The Fourth Sunday after Pentecost - July 2, 2006
The Rev. Dayle Casey
The Chapel of Our Saviour
Colorado Springs, Colorado
July 2, 2006

Proper 8 - B
Deuteronomy 15: 7-11
2 Corinthians 8:1-9, 13-15
Mark 5:22-43


       There is much bleeding in the world at the moment. That is not news; we all know it. There is bleeding in those parts of the world where there is not enough to eat each day. There is bleeding in those parts of the world where diseases such as AIDS resist adequate treatment. There is bleeding, certainly, in Iraq and Afghanistan, bleeding that is one of the results of our response to the bleeding in New York and Washington and Pennsylvania five years ago. There is political and social bleeding here at home, with our nation split asunder into blue states and red states that cannot agree on what to do about the bleeding in Iraq, or on what to do about the bleeding in Mexico that leads Mexicans to risk more bleeding by crossing our border without documents.

       The Church is bleeding. Not only the Episcopal Church, but just about every church, as we struggle with agendas that tear us asunder. The Episcopal Church, in fact, seems on the verge of outright hemorrhage. Since our General Convention last month, with its failure to give more than reluctant and grudging lip service to The Windsor Report, along with the Diocese of Newark's failure last week to honor The Windsor Report's request for restraint, at least six entire dioceses have formally asked the Archbishop of Canterbury to provide them with Anglican episcopal leadership other than our Presiding Bishop-elect. These dioceses are distancing themselves from a church which is distancing itself from the Anglican Communion, and it seems certain that other dioceses and parishes will similarly bleed away in the months ahead. God's Church seems to bleed red and blue, the way our nation bleeds red and blue.

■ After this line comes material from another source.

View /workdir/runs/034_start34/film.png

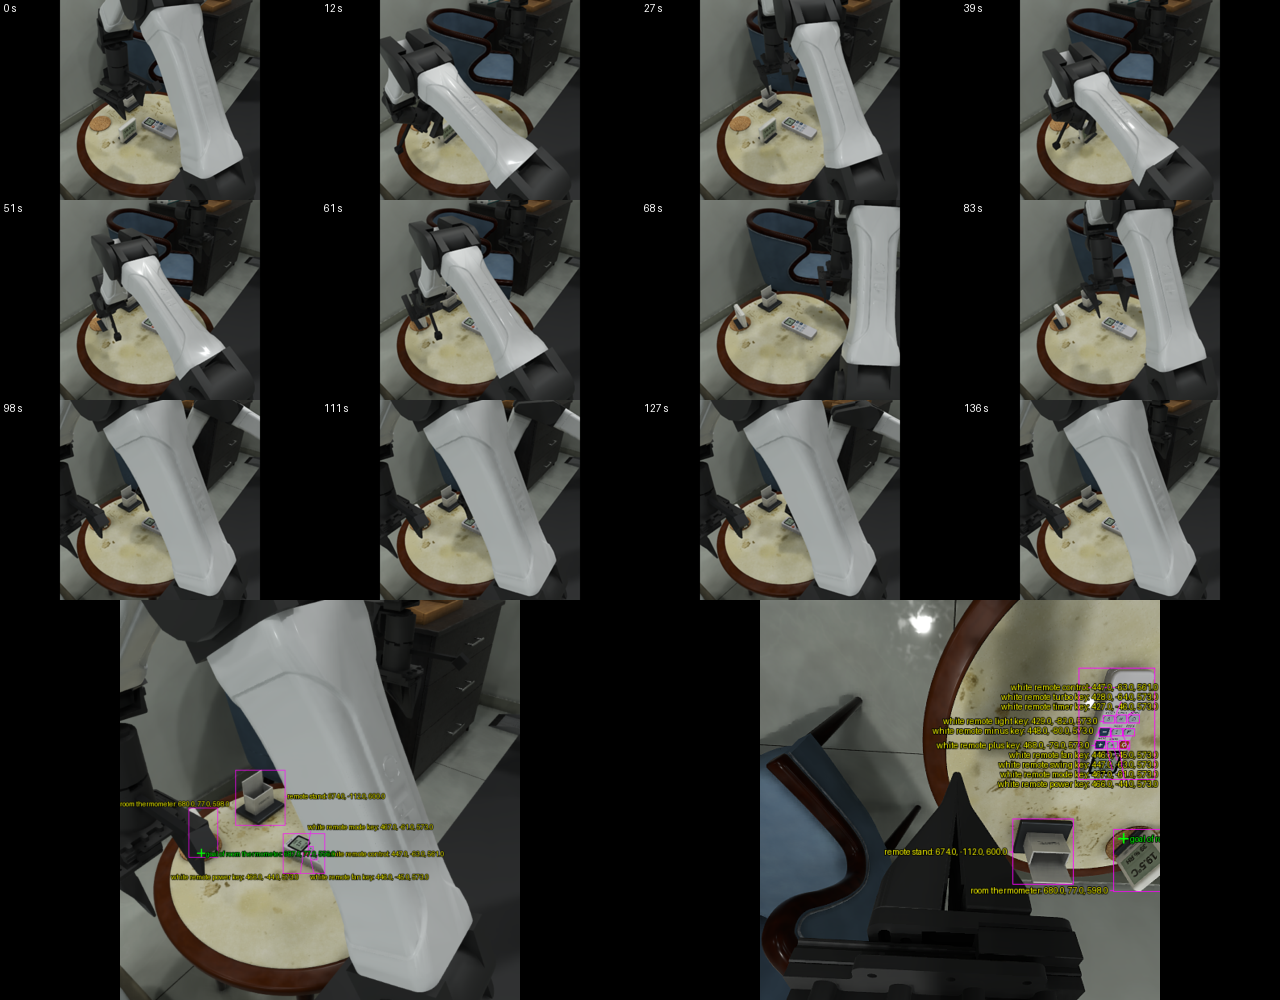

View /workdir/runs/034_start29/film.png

       About the only group during the past few weeks that offered a little relief to us Episcopalians was the Presbyterians. I heard of a cartoon that appeared recently about the Presbyterian convention, which was held about the same time as ours. It was a picture of two Presbyterian pastors sharing a moment at their convention. The two pastors were vested in preaching tabs and full Presbyterian regalia, and one turns to the other and says, "We're in big trouble. I hear that the Episcopalians are praying for us."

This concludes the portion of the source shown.